Nigerian Journal of Environmental Sciences and Technology - March 2018 ◽

10.36263/nijest.2020.02.0231 ◽

2020 ◽

Vol 4 (2) ◽

pp. 382-397

Author(s):

J. O. Ehiorobo ◽

O.C. Izinyon ◽

R. I. Ilaboya

Keyword(s):

River Basin ◽

Rainfall Intensity ◽

Rainfall Data ◽

Annual Maximum ◽

Return Periods ◽

Maximum Rainfall ◽

Niger River ◽

Idf Curves ◽

Intensity Duration Frequency ◽

Best Fit

Rainfall Intensity-Duration-Frequency (IDF) relationship remains one of the mostly used tools in hydrology and water resources engineering, especially for planning, design and operations of water resource projects. IDF relationship can provide adequate information about the intensity of rainfall at different duration for various return periods. The focus of this research was to develop IDF curves for the prediction of rainfall intensity within the middle Niger River Basin (Lokoja and Ilorin) using annual maximum daily rainfall data. Forty (40) year’s annual maximum rainfall data ranging from 1974 to 2013 was employed for the study. To ascertain the data quality, selected preliminary analysis technique including; descriptive statistics, test of homogeneity and outlier detection test were employed. To compute the three hours rainfall intensity, the ratio of rainfall amount and duration was used while the popular Gumbel probability distribution model was employed to calculate the rainfall frequency factor. To assess the best fit model that can be employed to predict rainfall intensity for various return periods at ungauged locations, four empirical IDF equations, namely; Talbot, Bernard, Kimijima and Sherman equations were employed.

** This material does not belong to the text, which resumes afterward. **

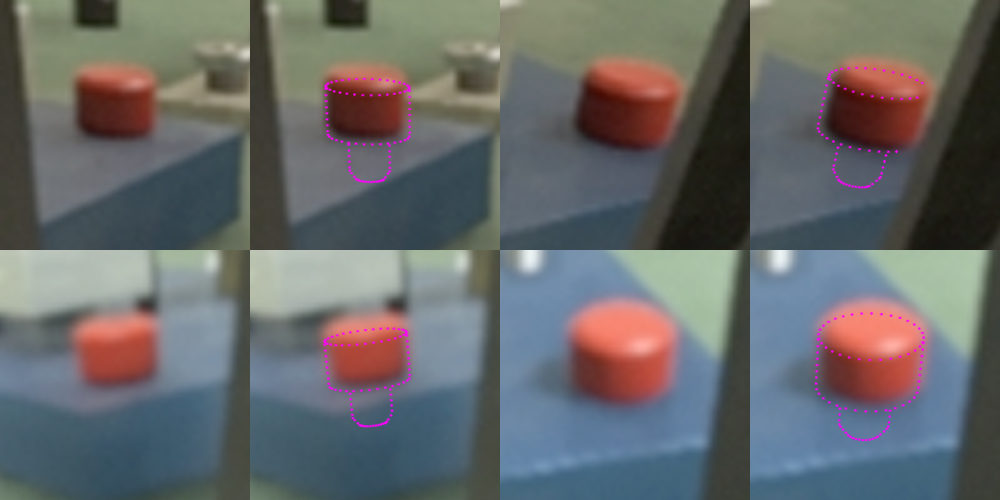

The model with the least calculated sum of minimized root mean square error (RMSE) was adopted as the best fit empirical model. Results obtained revealed that the Talbot model was the best fit model for Ilorin and Lokoja with calculated sum of minimized error of 1.32170E-07 and 8.953636E-08. This model was thereafter employed to predict the rainfall intensity for different durations at 2, 5, 10, 25, 50 and 100yrs return periods respectively.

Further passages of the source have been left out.